I’ll bet she sent the information to your old email. I’ll give her the new one.”

“So, photographer, check?”

“Check.” Jonathan’s laughter made Cara wish the week away so she could watch him. Watching Jonathan laugh was one of her secret delights. He could say more with a snicker, a chuckle, or a hearty laugh than most men say with a twenty-minute discourse.

“Okay, the Oakes menu options that we like are halibut, chicken breast, pork tenderloin, or the beef tenderloin. We tried to swing the filets, but we just can’t.”

“I could—”

“No, Jonathan, unless the other options are a problem, we’d rather you just picked two and left it at that.”

“Take the halibut and the beef tenderloin then, but promise if there’s even a hint of a wince when you get the bill, that you’ll just forward it to me.”

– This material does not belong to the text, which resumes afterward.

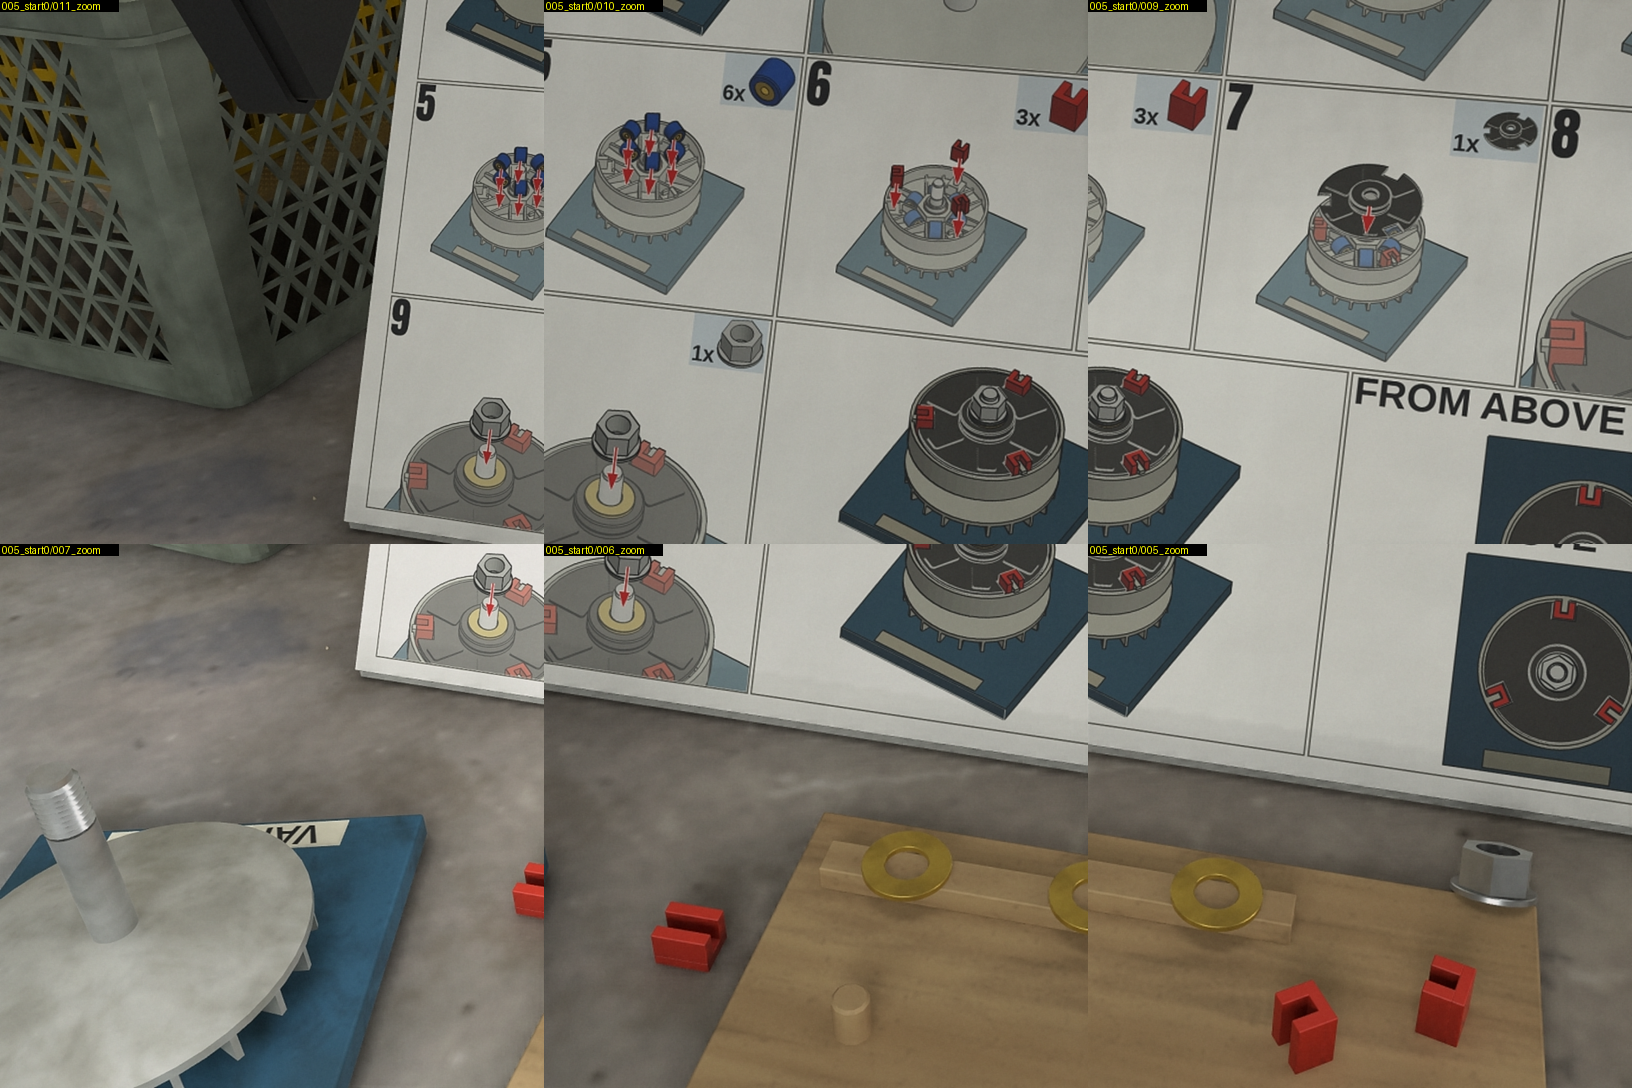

“I promise. Next, does your mother have a guest list? Trenna needs it by tomorrow.”

She heard keys clicking and surmised that he probably was checking or sending an email. “Well, there isn’t one in my inbox, but I sent Mom an email, and I’ll work on getting a list of everyone that I can think of so it’ll at least help.”

“Trenna said the easiest way to start is with your Christmas card list, if you have one.”

“Well, that’ll make it easy. I’ll send Mom another email.” A muffled sound interrupted them, and then Jonathan said, “Just a minute, Riley had a bad dream.”

As she waited for him to return, Cara prayed for peaceful sleep and pleasanter dreams to envelop Riley for that night and the rest of the nights in her life. Time crawled past as she made out lists of things to pack for a honeymoon, pictures she wanted taken, bridesmaid accessories, and similar things. She prayed for Bryce, Jonathan, their adjustment to the move, and for Verna whom she prayed would consider relocating with them. As almost a substitute grandmother, Cara didn’t want to see her stripped from the children because of her.

“Whew. She hasn’t had one of those in a while…”

“I didn’t know she was prone to bad dreams.”

“Ever since a twit at church told her that she killed her mother by being born, yeah, it’s been a doozy now and then.”

“Seriously? What kind of low-down…”

“I think he was parroting what his parents said. Riley made him mad, so he lashed back. It makes me mad, but I doubt he was unprovoked.”

“What does she dream about?” To Cara, the whole thing sounded like the kind of thing a bully does.

“This time it was about leaving here and not having a place to live. She thought you wouldn’t want to live with us if we didn’t have our nice home.”

“Oh, no! That’s terrible! How do you calm her down?”

“I just talk to her.” He chuckled. “Stop laughing, it’s something a father has to do sometimes. I counter her mind’s fallacies with truth. We will have a home, no matter where we live, you’re coming to live with us, not with our house, and even if something terrible happened, like our house burning down or something, you’d still stay with us.”

“And it works?”

“Well, either that, I’m a good hypnotist, or I’m really boring, because she’s out like a light already.”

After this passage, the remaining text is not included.